In Washington, D.C., One Medical offices are serving teachers and essential workers, and in New York City, the company is vaccinating in homeless shelters. The company has registered as a vaccine provider with more than 30 different jurisdictions.
"In terms of eligibility checking, we have numerous checkpoints in place, including appointment booking via schedule scanning and in-person verification at the point of care," he said. "It is still possible that some people either misrepresented themselves, abused our trust, or booked outside the specified eligibility criteria for their county even if they were eligible in an adjacent county."
"We believe that these are gross mischaracterizations of our outstanding work and our focus on leveraging our strengths to serve communities and departments of public health. We continue to do that work and anticipate that work to go strongly," Rubin said.
One Medical, which went public in January, markets itself as a membership-based, tech-integrated and consumer-focused primary care platform. The company is currently in 12 different markets across the U.S., with five more to open up in 2021.
The company plans to go into four new markets and add 30 to 40 new offices in both new and existing markets in 2021, according to Rubin.
Ongoing COVID-19 testing and vaccines could be "material potential swing factors" in its 2021 revenue as it works with employers and its own medical practices to roll out vaccine doses.
One Medical's fourth-quarter revenue jumped to $122 million, up 57% from $77 million during the same period last year. Full-year 2020 net revenue reached $380 million, a 38% increase year over year.
The company's membership jumped 30% in the fourth quarter to reach 549,000 members compared to 422,000 members in the fourth quarter of 2019, One Medical reported.
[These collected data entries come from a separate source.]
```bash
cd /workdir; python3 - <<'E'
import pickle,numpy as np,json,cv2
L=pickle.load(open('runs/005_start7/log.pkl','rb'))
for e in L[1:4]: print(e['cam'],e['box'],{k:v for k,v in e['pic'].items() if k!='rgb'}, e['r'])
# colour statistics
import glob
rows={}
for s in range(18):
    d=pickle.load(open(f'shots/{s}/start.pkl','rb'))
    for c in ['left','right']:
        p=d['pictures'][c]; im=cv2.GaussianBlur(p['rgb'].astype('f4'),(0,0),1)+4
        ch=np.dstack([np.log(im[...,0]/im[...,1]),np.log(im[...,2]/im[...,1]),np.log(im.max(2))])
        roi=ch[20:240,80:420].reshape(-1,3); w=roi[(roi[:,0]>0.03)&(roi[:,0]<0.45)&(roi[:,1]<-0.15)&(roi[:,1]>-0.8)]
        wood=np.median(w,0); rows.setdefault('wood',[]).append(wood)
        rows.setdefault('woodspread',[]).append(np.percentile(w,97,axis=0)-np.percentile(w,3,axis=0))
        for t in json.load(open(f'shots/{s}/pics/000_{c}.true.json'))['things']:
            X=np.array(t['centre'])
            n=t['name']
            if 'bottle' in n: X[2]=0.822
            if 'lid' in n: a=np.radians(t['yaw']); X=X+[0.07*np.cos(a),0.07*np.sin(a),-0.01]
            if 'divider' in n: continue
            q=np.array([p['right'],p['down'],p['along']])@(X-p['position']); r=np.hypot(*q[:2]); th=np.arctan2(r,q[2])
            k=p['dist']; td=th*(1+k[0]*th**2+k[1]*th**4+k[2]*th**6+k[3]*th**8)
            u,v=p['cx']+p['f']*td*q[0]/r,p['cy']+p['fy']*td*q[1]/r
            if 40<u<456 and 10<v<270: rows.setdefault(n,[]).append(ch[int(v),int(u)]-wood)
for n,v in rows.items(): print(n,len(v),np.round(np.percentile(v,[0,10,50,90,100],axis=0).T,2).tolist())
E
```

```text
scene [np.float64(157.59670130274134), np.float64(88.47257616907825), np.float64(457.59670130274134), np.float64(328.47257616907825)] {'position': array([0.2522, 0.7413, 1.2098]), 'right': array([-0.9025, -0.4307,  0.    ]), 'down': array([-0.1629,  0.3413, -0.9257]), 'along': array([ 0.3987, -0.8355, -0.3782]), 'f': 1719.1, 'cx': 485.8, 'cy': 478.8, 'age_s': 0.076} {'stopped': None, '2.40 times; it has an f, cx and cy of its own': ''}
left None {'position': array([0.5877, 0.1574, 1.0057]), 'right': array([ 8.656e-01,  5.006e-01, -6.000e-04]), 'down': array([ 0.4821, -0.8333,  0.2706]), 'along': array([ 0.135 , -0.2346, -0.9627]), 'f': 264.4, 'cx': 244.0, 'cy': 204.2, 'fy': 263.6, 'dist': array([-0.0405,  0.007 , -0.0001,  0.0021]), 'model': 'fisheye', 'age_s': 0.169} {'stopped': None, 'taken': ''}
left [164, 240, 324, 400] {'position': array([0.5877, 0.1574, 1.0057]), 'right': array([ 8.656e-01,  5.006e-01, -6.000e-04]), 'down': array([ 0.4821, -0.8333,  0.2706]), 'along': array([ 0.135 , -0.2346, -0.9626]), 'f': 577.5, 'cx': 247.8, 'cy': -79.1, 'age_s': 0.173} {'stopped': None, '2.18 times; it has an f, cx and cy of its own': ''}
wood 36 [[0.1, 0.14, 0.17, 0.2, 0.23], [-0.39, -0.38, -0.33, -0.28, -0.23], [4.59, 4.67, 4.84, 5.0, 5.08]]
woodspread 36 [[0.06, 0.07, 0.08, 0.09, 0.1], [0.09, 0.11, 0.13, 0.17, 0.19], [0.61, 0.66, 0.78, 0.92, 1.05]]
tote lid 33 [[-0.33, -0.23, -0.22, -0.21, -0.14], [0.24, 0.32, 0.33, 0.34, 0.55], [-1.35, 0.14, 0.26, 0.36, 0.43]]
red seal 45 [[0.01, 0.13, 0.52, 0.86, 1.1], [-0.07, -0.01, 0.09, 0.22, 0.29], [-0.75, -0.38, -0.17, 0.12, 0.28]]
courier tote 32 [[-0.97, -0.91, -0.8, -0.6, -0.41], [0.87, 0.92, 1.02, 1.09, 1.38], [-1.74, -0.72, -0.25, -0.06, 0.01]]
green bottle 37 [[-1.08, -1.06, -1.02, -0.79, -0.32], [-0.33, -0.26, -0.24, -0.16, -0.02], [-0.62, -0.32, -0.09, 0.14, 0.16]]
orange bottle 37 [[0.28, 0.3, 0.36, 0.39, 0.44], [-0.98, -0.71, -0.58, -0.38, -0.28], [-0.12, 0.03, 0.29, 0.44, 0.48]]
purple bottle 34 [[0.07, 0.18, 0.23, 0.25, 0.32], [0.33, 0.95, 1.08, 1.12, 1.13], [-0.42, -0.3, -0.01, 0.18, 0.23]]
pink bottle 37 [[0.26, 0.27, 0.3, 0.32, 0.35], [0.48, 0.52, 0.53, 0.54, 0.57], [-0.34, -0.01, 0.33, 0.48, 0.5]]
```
The company also had more than 8,000 employer clients and more than 5 million digital and in-person interactions during 2020.
“We have continued to see our human-centered and technology-powered model deliver impacts at scale," Rubin said.
In the fourth quarter, One Medical reported a loss of $8 million, or six cents a share, compared with a loss of $19.5 million, or $1.03 a share, in the year-ago period, according to its filing.
For full-year 2020, the company reported a loss of $89 million, or 75 cents a share, compared with a loss of $54 million, or $2.84 a share, in 2019.
The company's quarterly revenue and earnings topped expectations. Wall Street analysts expected a loss of 14 cents a share for the quarter on revenue of $106 million.
For the first quarter of 2021, One Medical expects its membership to reach to between 590,000 and 600,000. The company also is projecting total net revenue in the first quarter of 2021 in the range of between $113 million and $118 million.
For full-year 2021, the company expects revenue to reach between $465 million and $485 million. Adjusted EBITDA for the year is expected to be in the range of a loss of $20 million to break-even.
One Medical expects membership to climb to 660,000 and up to 680,000.